This is really cool! I love playing with my own Last.fm data. Some suggestions:

- Manually (or using your Facebook timeline?) place out big events in your life and see if you can see what kind of music you listened to before/after them that you don't normally. I listen to depressing shit post break-ups.

- Use your Twitter or any other feed to estimate your "mood" over time and see if you can find any music you listened to while you're angry

- Use The Echo Nest to get metrics for how happy/sad/energetic the music you listen to is.

- Come up with your own definition of albums played! I hate Last.fm's because, as you mentioned, it heavily biases albums with multiple tracks. In my personal analysis I always start off with a RLE for tracks played on the same album, and my metric for "albums I listen to the most" is "which albums do I listen to at least 3 continuous songs from the most".

I spent a few months this year trying to combine my Last.fm listening history with my geolocation history (I've mostly just stayed in the same place for the last 8 years, 3-4 years) and Forecast.io's historical API to be able to answer the question "am I really only happy when it rains?" -- Data warehousing is a hard problem, though.


263,428 plays over 53,632 songs = 5 plays of each song on average. (updated after comment below)

I haven't "scrobbled" in many years, but checked now that I in 2007 (when I was 16) had 12,377 plays with only 153 unique songs. An average of playing each song 78 times. However, most of the songs I only listened to a few times, so there is basically just ~20+ songs I listened to 250-500 times each that year.

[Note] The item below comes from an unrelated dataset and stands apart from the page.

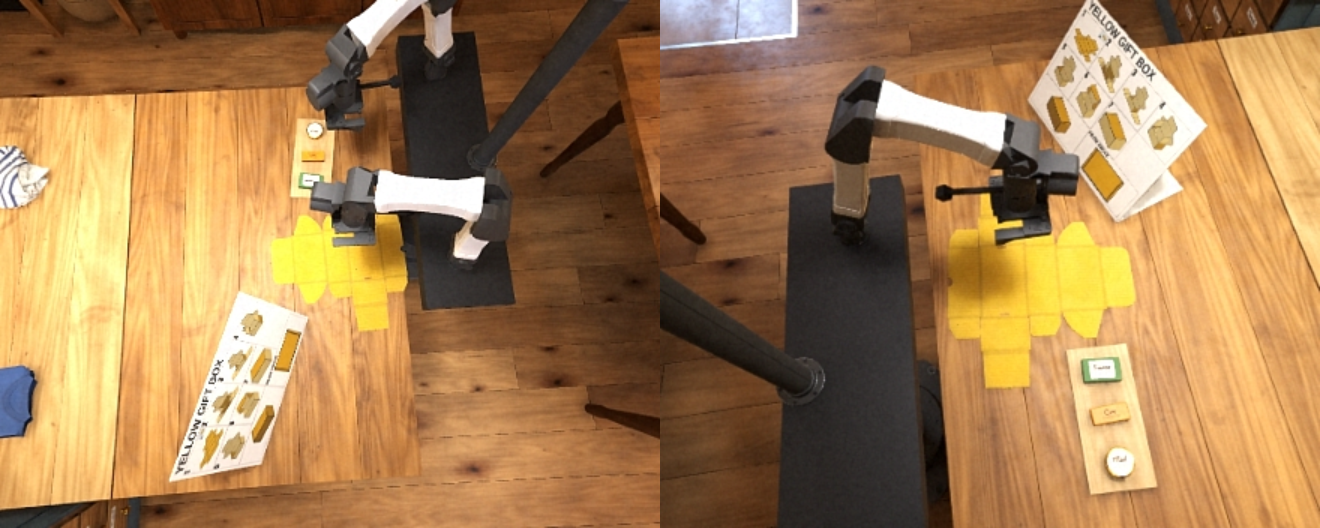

So I guess I was a typical teenager that got obsessed with some songs/artists and listened to them non stop, heh.


This post says there are 53,632 unique songs. 15,503 refers to the number of unique artists.


Shameless plug of a weekend project from a while back (I'm pleasently surprised it still works): http://deja-entendu.zomg.zone

Auto-creates a Spotify playlist from your scrobbles from 6 months, or a year ago or whenever. For instance, if you want to walk a mile in the article author's shoes (ears?): http://deja-entendu.zomg.zone/gboeing


It's kind of stupid, but when I tried out Apple Music, the lack of Last.fm integration really bugged me and I soon switched back to Spotify. Now I understand why :-D


I just installed the scrobbler and it's working fine with Apple Music. FWIW.


From my experience the scrobbler only work with music I own in Apple Music, not any music I'm listening to from Beats Radio or any of the recommended playlists.


On the Mac http://micropixels.pl/neptunes/ works just fine also for streamed music from apple music not just the tracks you download into your local library. Not aware of anything that does it on iOS though unfortunately :(


On macOS, http://bowtieapp.com is a good free alternative.


Are there any scrobblers that work with the iOS version of Apple Music? I tried using QuietScrob, but that requires every track to be in your "library" to work.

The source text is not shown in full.